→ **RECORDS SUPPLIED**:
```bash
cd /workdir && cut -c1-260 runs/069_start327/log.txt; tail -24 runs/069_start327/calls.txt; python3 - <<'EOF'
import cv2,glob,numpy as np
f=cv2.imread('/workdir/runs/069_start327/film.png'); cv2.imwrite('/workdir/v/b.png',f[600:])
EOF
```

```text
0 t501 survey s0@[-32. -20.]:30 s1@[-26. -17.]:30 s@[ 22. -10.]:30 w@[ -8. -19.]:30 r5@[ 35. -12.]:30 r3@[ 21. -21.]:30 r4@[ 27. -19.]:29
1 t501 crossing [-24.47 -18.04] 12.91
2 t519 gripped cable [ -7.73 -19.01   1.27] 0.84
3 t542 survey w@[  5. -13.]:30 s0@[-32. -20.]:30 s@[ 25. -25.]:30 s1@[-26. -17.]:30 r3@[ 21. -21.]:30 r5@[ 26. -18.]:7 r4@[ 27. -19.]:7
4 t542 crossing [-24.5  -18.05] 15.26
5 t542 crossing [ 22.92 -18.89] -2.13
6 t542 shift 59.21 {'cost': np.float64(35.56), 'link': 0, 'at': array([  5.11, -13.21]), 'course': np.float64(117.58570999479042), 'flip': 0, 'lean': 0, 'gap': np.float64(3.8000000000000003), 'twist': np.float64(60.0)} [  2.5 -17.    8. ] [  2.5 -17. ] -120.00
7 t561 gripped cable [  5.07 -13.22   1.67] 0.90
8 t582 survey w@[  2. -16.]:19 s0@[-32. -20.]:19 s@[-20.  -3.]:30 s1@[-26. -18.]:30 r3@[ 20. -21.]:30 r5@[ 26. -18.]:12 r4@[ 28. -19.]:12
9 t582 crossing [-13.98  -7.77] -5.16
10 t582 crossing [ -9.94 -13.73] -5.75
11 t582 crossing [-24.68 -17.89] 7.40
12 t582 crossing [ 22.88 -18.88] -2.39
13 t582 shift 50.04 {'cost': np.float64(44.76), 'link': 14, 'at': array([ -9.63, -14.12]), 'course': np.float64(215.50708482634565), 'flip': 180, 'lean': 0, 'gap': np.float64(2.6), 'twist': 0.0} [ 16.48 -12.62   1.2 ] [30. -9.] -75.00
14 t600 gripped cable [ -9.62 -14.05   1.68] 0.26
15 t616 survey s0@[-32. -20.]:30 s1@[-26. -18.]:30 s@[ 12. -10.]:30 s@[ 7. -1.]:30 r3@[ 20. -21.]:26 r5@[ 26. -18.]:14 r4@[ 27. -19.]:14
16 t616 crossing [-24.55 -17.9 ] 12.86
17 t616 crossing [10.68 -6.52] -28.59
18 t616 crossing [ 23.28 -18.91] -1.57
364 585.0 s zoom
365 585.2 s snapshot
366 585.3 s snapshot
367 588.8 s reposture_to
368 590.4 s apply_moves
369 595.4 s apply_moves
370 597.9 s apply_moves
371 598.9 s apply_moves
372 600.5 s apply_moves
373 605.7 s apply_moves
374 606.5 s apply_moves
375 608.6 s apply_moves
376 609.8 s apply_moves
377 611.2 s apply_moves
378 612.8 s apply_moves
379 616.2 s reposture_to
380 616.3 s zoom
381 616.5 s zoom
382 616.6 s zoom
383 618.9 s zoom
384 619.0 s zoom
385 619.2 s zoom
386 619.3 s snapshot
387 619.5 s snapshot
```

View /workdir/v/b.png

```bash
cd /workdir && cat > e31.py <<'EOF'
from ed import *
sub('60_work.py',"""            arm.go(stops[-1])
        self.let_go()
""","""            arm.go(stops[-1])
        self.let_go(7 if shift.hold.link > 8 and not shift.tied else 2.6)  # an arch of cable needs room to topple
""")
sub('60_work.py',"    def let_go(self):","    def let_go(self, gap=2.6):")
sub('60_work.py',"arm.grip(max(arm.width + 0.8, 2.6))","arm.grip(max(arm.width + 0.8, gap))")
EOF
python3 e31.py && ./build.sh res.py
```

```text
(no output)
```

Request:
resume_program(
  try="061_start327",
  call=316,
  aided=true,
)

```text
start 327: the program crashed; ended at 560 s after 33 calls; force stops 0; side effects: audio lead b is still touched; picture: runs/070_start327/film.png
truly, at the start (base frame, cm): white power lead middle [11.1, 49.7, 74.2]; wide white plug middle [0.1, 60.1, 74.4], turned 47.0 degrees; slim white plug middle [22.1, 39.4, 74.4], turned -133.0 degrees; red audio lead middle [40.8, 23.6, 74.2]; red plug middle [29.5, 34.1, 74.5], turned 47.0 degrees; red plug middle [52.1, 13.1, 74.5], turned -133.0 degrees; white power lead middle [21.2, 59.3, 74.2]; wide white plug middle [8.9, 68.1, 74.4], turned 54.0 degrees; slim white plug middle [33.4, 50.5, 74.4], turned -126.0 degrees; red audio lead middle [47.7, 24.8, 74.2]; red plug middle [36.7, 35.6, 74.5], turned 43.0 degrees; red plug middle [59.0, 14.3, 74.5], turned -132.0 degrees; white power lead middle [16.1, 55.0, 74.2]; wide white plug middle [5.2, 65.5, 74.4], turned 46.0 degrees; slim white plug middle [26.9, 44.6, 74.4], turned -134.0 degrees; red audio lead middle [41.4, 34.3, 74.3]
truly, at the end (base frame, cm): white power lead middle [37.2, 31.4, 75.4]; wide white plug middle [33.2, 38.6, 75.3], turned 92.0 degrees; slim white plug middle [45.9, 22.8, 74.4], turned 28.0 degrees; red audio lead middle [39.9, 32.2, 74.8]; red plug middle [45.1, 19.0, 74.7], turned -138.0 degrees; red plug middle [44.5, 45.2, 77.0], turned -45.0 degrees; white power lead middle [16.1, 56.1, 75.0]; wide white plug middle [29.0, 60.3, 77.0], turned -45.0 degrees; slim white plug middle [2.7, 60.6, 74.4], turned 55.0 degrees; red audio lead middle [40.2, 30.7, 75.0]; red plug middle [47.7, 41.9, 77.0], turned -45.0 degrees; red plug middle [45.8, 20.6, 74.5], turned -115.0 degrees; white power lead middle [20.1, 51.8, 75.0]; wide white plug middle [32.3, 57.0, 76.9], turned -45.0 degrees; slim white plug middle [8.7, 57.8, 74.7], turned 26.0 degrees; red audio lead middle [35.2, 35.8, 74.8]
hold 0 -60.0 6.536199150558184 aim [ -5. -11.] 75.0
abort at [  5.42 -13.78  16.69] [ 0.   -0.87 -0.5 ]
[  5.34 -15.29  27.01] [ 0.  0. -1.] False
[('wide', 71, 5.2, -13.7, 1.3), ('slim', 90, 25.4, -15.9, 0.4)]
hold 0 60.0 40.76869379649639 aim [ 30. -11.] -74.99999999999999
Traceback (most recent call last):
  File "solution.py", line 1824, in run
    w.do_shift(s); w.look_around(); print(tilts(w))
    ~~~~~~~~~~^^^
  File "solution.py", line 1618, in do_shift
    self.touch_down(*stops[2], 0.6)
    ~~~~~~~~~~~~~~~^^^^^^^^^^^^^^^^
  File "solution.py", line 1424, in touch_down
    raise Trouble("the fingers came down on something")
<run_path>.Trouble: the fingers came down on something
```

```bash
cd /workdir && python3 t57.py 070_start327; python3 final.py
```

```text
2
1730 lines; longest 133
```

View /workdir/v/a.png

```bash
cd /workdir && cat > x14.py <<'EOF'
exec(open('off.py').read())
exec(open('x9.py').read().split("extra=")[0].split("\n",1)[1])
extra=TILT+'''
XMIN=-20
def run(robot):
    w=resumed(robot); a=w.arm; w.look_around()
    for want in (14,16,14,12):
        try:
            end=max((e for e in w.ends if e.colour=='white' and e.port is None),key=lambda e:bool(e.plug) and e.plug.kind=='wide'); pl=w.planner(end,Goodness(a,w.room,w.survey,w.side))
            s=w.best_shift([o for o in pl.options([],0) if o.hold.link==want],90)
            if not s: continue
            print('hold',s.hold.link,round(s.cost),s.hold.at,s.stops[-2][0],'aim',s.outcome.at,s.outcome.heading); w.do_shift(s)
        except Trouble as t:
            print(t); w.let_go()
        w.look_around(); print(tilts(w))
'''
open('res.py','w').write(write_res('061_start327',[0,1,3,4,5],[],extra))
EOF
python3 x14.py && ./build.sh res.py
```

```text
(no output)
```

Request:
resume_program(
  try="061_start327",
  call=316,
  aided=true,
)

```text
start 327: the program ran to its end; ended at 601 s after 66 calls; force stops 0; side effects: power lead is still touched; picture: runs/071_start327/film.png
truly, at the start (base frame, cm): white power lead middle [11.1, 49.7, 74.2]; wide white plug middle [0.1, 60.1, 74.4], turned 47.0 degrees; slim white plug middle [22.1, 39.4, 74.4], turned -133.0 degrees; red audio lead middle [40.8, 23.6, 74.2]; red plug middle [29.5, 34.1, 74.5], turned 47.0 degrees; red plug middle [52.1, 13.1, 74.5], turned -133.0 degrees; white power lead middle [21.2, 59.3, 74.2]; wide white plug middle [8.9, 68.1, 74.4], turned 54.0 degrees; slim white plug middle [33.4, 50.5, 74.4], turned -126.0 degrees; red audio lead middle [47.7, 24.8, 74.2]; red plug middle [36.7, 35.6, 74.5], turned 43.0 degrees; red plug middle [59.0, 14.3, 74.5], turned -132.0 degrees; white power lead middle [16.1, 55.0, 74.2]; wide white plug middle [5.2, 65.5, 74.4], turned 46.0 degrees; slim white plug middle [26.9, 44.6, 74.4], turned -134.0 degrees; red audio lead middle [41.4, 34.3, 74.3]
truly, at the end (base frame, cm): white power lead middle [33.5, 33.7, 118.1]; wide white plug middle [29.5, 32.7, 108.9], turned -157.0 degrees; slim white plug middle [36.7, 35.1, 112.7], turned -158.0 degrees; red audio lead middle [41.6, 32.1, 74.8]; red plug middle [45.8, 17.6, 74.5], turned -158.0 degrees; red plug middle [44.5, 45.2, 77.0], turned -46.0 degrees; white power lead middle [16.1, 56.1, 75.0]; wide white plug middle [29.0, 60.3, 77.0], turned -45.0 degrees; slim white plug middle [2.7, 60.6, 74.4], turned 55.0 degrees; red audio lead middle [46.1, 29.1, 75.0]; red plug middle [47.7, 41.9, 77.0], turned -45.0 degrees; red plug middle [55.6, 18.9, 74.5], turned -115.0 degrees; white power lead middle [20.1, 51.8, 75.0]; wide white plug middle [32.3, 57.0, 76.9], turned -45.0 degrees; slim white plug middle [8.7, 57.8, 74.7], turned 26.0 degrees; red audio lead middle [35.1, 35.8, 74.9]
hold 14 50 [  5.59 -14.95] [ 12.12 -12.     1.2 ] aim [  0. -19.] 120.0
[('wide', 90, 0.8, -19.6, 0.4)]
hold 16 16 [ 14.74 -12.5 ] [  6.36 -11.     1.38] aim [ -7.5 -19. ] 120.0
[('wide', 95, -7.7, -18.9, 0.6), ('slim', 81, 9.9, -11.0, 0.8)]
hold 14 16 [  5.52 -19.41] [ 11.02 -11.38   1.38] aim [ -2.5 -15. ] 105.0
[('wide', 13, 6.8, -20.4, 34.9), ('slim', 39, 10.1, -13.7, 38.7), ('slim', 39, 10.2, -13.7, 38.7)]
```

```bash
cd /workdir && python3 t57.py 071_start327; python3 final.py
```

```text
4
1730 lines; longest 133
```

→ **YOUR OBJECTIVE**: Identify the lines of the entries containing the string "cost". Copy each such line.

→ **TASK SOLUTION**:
6 t542 shift 59.21 {'cost': np.float64(35.56), 'link': 0, 'at': array([  5.11, -13.21]), 'course': np.float64(117.58570999479042), 'flip': 0, 'lean': 0, 'gap': np.float64(3.8000000000000003), 'twist': np.float64(60.0)} [  2.5 -17.    8. ] [  2.5 -17. ] -120.00
13 t582 shift 50.04 {'cost': np.float64(44.76), 'link': 14, 'at': array([ -9.63, -14.12]), 'course': np.float64(215.50708482634565), 'flip': 180, 'lean': 0, 'gap': np.float64(2.6), 'twist': 0.0} [ 16.48 -12.62   1.2 ] [30. -9.] -75.00
            print('hold',s.hold.link,round(s.cost),s.hold.at,s.stops[-2][0],'aim',s.outcome.at,s.outcome.heading); w.do_shift(s)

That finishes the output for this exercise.